I try to make names that have a resonance with modern readers, while being noticeably un-ordinary. One of my stories has a character named "Rorge", as sort of a blend of 'George' and 'Roger'.

"Even the Village of Redford can have remnants of the old world like metal carcasses of ancient machinery (autos, buildings, tools) converted to something useful for Redford."

Look at how hard it is to find and study examples of daily life in sites that were around in Jesus's time, which is a comparable amount of time ago from our day, as this story is to us. Not much remains from the industrial ages.

For a story that covers the finding of "modern" artifacts, and how such information is restricted, see the short story "The Forgotten Hero", also on this blog. Our museums are full of the rusted relics of Americana from just a century or two ago... when you get to ten times that amount of time, there isn't a lot that's going to be left.

As for your comment on characters, I don't see them as being that stereotypical, but I can probably work on it. There is growth that Kaylli is going to have to go through before the story ends, and that might address your concerns with her. I avoid "Romances" per se, but I do enjoy Science Fiction with a romantic twist, such as in the writings of Anne McCaffrey.

"Tell more about the genetic wars and their offspring. What is the world of Bloodrose like now - preindustrial? Feudal? Why the current conflict?"

Again, "The Forgotten Hero" will give you a bit more about the genetic wars, from the point of view from one of the races created for it, the Lupines.

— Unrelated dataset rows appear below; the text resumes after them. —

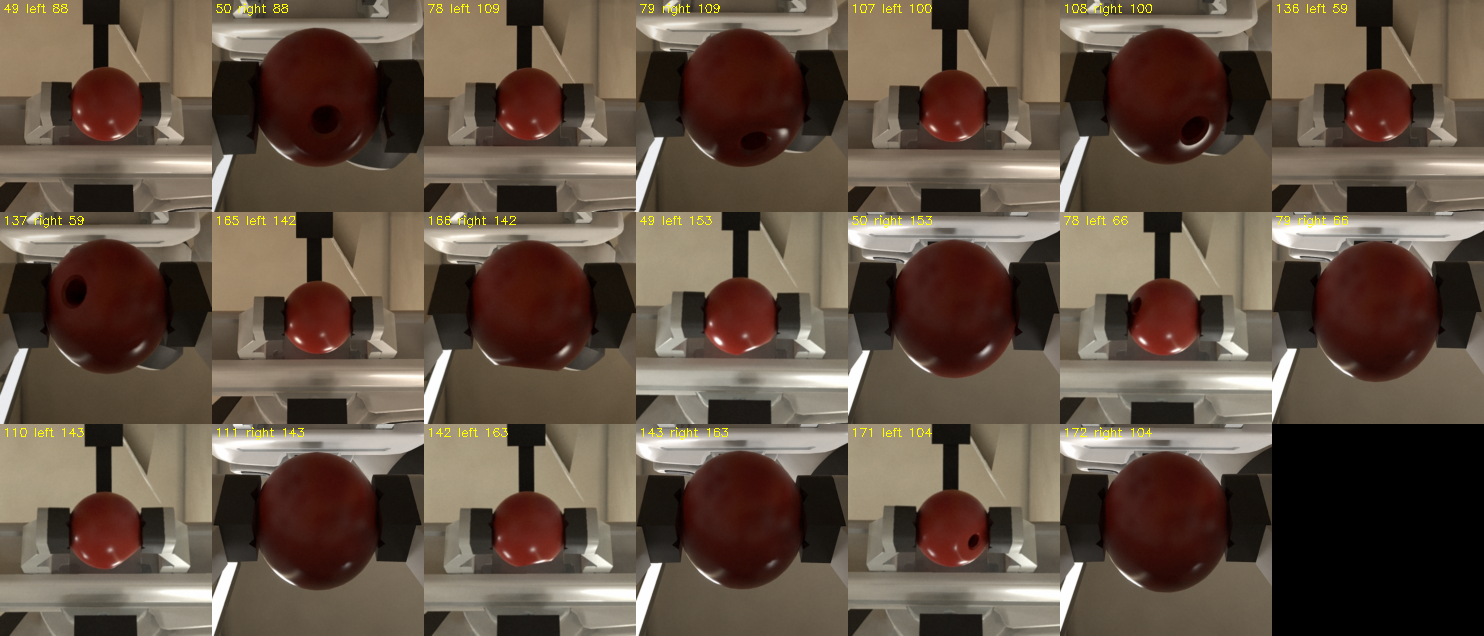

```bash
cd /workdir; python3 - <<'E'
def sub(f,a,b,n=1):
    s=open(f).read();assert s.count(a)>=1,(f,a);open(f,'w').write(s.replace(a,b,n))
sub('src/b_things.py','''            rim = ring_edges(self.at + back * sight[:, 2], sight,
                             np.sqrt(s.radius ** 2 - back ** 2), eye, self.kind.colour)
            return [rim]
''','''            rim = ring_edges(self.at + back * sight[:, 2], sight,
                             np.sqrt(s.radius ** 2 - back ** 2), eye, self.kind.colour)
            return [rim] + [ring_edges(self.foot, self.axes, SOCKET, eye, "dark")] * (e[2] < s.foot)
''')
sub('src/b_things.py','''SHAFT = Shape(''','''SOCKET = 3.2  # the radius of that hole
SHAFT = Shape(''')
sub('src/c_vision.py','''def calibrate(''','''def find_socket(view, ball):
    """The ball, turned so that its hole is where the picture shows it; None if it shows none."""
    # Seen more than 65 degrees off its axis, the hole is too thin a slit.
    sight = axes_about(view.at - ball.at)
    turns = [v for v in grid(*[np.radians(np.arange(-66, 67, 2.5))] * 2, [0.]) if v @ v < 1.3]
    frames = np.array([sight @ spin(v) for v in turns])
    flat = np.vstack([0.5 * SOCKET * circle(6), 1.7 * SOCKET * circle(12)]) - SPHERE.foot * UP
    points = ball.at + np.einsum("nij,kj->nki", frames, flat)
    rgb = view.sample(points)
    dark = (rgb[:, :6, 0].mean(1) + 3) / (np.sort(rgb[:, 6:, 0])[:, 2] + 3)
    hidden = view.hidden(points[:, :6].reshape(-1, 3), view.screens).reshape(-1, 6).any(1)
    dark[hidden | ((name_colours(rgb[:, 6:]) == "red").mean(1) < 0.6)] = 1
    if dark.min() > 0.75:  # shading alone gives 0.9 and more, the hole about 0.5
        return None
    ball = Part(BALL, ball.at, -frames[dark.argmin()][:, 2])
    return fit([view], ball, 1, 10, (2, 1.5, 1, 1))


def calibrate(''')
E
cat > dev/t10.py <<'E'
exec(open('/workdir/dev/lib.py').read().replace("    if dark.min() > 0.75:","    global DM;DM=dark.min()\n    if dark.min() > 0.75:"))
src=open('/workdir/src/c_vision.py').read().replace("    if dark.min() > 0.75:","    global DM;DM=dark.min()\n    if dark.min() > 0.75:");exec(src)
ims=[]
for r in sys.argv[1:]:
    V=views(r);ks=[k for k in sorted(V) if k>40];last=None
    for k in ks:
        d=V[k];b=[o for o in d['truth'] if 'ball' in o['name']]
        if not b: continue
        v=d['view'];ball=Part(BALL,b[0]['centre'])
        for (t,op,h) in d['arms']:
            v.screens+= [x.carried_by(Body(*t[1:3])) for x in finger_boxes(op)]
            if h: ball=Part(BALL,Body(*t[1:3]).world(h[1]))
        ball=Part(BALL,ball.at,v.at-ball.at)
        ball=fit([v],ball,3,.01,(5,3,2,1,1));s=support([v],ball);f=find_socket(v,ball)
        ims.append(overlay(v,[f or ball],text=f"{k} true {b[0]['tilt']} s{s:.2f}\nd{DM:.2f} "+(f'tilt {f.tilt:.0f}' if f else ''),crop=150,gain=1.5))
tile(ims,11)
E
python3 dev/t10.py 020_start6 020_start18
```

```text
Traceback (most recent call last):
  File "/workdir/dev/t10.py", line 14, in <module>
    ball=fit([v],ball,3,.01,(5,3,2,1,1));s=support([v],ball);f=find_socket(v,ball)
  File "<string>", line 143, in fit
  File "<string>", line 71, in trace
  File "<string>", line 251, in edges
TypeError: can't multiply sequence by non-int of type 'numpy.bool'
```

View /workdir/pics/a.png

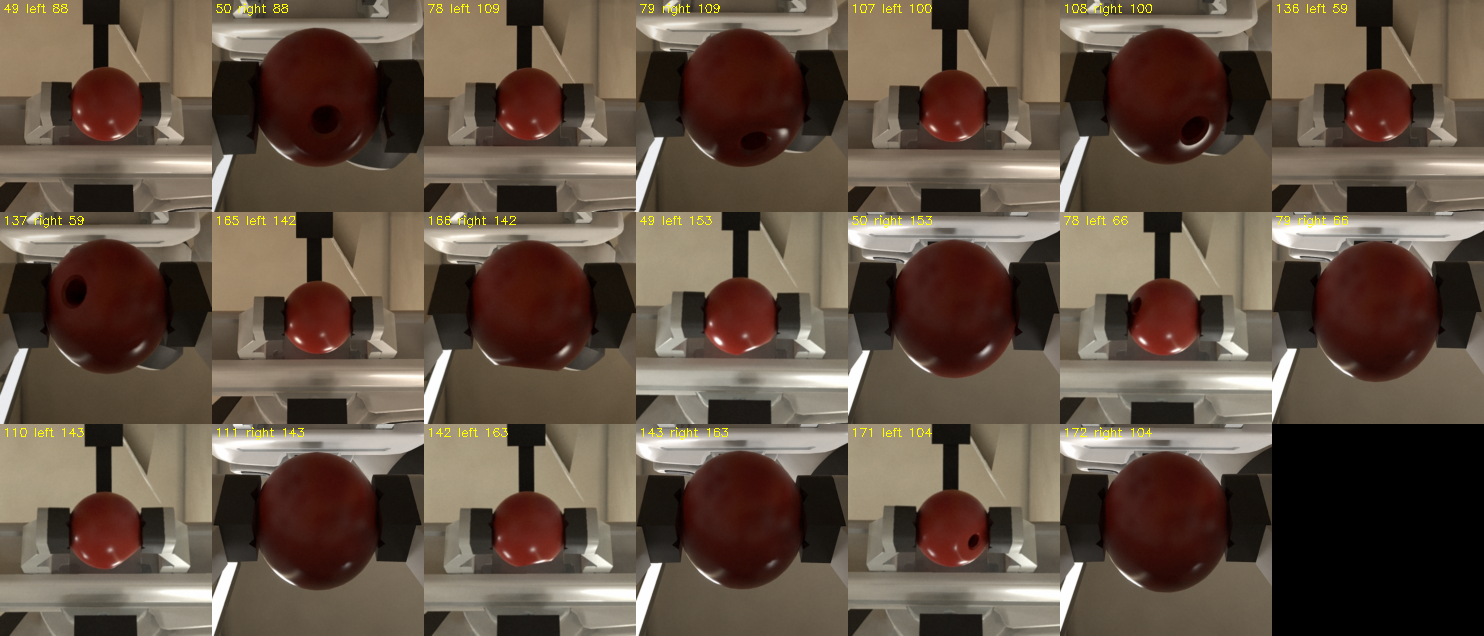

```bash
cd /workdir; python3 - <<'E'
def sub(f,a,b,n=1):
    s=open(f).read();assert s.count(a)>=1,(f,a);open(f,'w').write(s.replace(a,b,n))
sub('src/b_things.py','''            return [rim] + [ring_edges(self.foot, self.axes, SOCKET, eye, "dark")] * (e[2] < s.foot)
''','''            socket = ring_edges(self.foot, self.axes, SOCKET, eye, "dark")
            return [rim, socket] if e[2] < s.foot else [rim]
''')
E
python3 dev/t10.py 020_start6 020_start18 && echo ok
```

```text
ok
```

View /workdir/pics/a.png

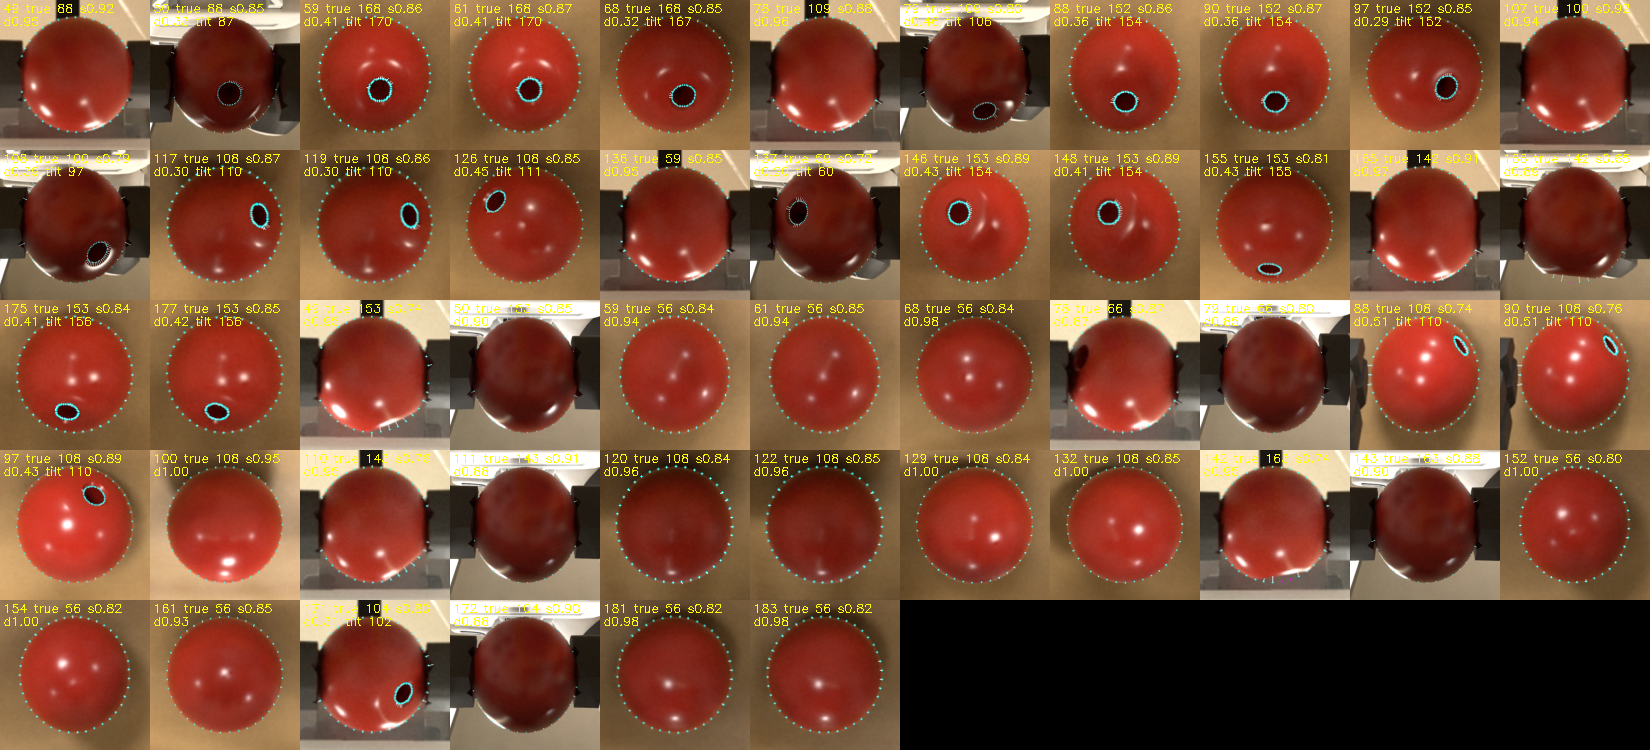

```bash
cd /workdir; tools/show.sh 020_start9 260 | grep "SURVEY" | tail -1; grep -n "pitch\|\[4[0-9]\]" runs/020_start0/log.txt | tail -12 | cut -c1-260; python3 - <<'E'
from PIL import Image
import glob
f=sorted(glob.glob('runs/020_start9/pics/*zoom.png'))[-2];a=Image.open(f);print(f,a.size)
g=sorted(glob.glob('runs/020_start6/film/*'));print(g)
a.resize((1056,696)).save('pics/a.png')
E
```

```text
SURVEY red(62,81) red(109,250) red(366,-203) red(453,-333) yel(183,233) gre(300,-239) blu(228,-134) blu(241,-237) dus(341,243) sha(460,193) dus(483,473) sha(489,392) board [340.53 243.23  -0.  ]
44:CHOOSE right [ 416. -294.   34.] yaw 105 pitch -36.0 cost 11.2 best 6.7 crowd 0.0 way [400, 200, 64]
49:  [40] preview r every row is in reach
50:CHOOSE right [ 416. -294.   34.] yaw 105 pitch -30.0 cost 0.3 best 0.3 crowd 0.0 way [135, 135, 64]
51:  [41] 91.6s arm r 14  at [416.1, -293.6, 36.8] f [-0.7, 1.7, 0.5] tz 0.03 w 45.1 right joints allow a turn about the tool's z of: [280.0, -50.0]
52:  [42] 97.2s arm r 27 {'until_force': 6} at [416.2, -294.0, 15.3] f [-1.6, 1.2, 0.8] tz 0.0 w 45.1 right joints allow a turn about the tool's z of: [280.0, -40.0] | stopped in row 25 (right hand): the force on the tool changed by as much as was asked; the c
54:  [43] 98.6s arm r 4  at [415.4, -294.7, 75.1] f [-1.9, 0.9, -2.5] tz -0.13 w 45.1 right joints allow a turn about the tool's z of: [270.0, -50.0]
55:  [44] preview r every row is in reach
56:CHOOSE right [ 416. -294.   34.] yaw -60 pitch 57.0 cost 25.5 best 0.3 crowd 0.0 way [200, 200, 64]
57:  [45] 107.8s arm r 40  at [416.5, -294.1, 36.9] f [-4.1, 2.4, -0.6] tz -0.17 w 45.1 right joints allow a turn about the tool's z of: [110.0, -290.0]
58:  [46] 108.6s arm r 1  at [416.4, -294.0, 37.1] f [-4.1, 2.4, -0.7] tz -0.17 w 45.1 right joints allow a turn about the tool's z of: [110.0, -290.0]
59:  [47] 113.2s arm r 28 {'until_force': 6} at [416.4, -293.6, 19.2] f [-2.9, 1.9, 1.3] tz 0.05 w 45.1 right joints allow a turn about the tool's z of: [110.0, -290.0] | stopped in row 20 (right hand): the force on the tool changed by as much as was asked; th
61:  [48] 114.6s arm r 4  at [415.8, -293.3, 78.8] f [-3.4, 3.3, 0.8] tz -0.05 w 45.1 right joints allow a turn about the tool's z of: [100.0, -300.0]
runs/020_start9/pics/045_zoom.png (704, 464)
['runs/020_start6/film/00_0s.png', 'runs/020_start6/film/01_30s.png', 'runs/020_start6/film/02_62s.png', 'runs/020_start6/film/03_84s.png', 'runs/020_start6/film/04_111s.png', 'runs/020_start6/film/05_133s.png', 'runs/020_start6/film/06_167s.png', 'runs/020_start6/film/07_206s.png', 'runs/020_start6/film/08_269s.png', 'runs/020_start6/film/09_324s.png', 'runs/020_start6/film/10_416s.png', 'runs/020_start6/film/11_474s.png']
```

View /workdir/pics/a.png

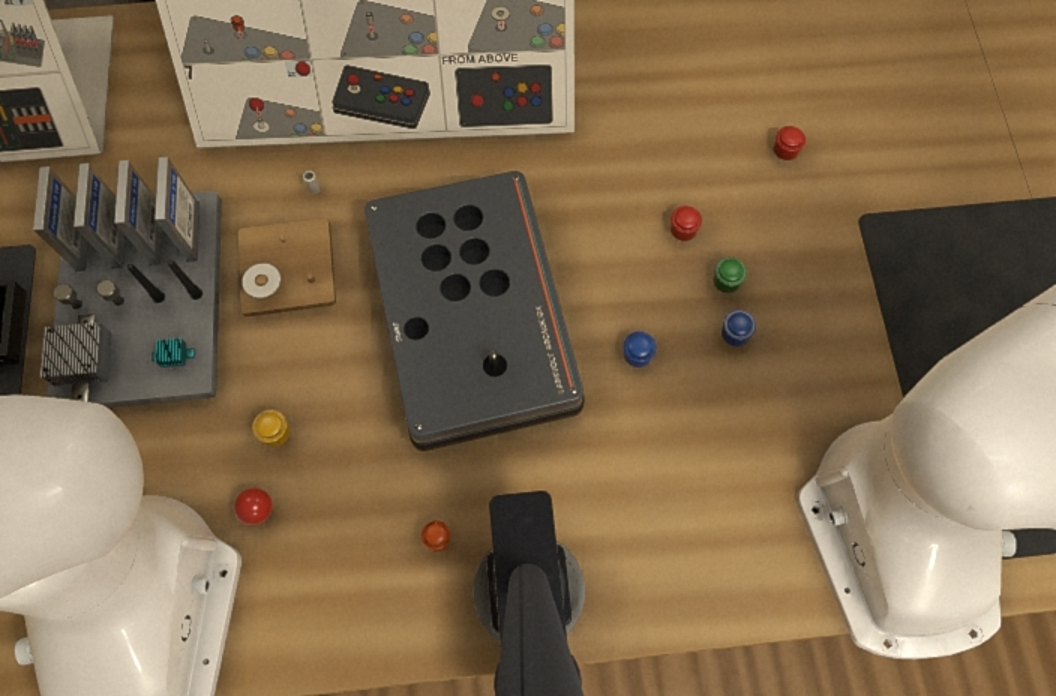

The Malkar are also a genetic war race, but their similarity to humanity is the sole exception rather than the norm.

Mereka is pre-industrial (little better than medieval, I said in a post), and the story has Malkar Lords and a King who rules over the Homan peasantry, which I thought was evident from the text.

I have literally decades of thought and development in this world, and it would be too much exposition to dump it all on the reader in any given story. It is behind the logic of everything that happens, but I treat in stories as if it is the normal state of affairs, which for them, it is.

To do otherwise would be like interrupting a story about our middle America and it's values with a lecture on the American Revolution, and how that served to shape the nation from the European culture it sprang from. Boring, and not relevant to that particular story, which is about things that assume all that, but doesn't need to spell it out... does that make any sense?

The current conflict is the requirement for Redford to have to host and support the troops of the local lord. It's called Billeting, and it was one of the reasons why the 13 colonies rebelled from England. More complications and conflict will come into play as the story progresses.

Oh, and it's Steelheart, not SilverArrow. =)

Thanks for commenting!

Anonymous said...

Dude ur site is perfect and ur soooo cool hey 1 thing thou go to google and search in images 4 either sana_bloodyrose or just blood rose try dat and leave meh a comment if you have time (which i really doubt) cya!